The Legislature makes the following findings:
(a)
In the years 1987 to 1996, nearly 2,200 children in the United States under the age of 15 years died in unintentional shootings. In 1996 alone, 138 children were shot and killed unintentionally. Thus, more than 11 children every month, or one child every three days, were shot or killed unintentionally in firearms-related incidents.
(b)
The United States leads the industrialized world in the rates of children and youth lost to unintentional, firearms-related deaths. A 1997 study from the federal Centers for Disease Control and Prevention reveals that for unintentional firearm-related deaths for children
under the age of 15, the rate in the United States was nine times higher than in 25 other industrialized countries combined.
(c)
While the number of unintentional deaths from firearms is an unacceptable toll on America’s children, nearly eight times that number are treated in U.S. hospital emergency rooms each year for nonfatal unintentional gunshot wounds.
(d)
A study of unintentional firearm deaths among children in California found that unintentional gunshot wounds most often involve handguns.
(e)
A study in the December 1995 issue of the Archives of Pediatric and Adolescent Medicine found that children as young as three years old are strong enough to fire most commercially available handguns.
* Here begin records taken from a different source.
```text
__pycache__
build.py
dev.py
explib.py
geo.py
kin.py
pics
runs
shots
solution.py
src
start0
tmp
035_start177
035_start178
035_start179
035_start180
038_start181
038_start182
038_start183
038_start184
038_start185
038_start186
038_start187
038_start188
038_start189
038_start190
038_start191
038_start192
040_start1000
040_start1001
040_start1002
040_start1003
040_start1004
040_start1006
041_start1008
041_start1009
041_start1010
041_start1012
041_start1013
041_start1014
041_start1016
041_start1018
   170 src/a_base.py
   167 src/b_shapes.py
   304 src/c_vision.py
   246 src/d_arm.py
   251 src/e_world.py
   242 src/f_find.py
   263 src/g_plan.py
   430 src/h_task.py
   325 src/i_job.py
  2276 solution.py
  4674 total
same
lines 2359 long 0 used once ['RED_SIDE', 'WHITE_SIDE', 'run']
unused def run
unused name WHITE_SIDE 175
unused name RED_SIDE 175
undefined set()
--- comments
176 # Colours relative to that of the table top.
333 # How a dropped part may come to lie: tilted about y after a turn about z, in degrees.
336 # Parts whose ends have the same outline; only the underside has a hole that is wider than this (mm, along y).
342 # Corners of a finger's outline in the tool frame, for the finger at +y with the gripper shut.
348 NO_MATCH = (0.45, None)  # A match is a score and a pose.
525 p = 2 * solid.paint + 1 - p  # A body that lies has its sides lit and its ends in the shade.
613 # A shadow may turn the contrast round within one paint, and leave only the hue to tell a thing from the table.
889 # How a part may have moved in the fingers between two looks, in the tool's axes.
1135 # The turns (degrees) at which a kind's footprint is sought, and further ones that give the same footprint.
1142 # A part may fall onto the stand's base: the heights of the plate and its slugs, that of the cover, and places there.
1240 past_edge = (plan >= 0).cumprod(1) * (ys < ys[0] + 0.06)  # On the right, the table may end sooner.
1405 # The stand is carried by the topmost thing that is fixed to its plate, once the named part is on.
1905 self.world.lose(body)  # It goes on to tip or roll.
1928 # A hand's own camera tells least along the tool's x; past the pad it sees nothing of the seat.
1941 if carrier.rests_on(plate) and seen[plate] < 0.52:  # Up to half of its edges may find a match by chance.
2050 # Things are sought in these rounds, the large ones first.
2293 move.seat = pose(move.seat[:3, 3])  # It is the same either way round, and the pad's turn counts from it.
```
The study revealed that 25 percent of three to four year olds and 70 percent of five to six year olds had sufficient
finger strength to fire 59 (92 percent) of the 64 commonly available handguns referenced in the study.
(f)
The Government Accounting Office (GAO), in its March 1991 study, “Accidental Shootings: Many Deaths and Injuries Caused by Firearms Could be Prevented,” estimates that 31 percent of accidental deaths caused by firearms might be prevented by the addition of two safety devices: a child-resistant safety device that automatically engages and a device that indicates whether the gun is loaded. According to the study results, of the 107 unintentional firearms-related fatalities the GAO examined for the calendar years 1988 and 1989, 8 percent could have been prevented had the firearm been equipped with a child-resistant safety device. This 8 percent represents instances in which children under the age of six unintentionally shot and killed themselves or other persons.
(g)
Currently, firearms are the only products manufactured in the United States that are not subject to minimum safety standards.
(h)
A 1997 public opinion poll conducted by the National Opinion Research Center at the University of Chicago in conjunction with the Johns Hopkins Center for Gun Policy and Research found that 74 percent of Americans support safety regulation of the firearms industry.
(i)
Some currently available trigger locks and other similar devices are inadequate to prevent the accidental discharge of the firearms to which they are attached, or to prevent children from gaining access to the firearm.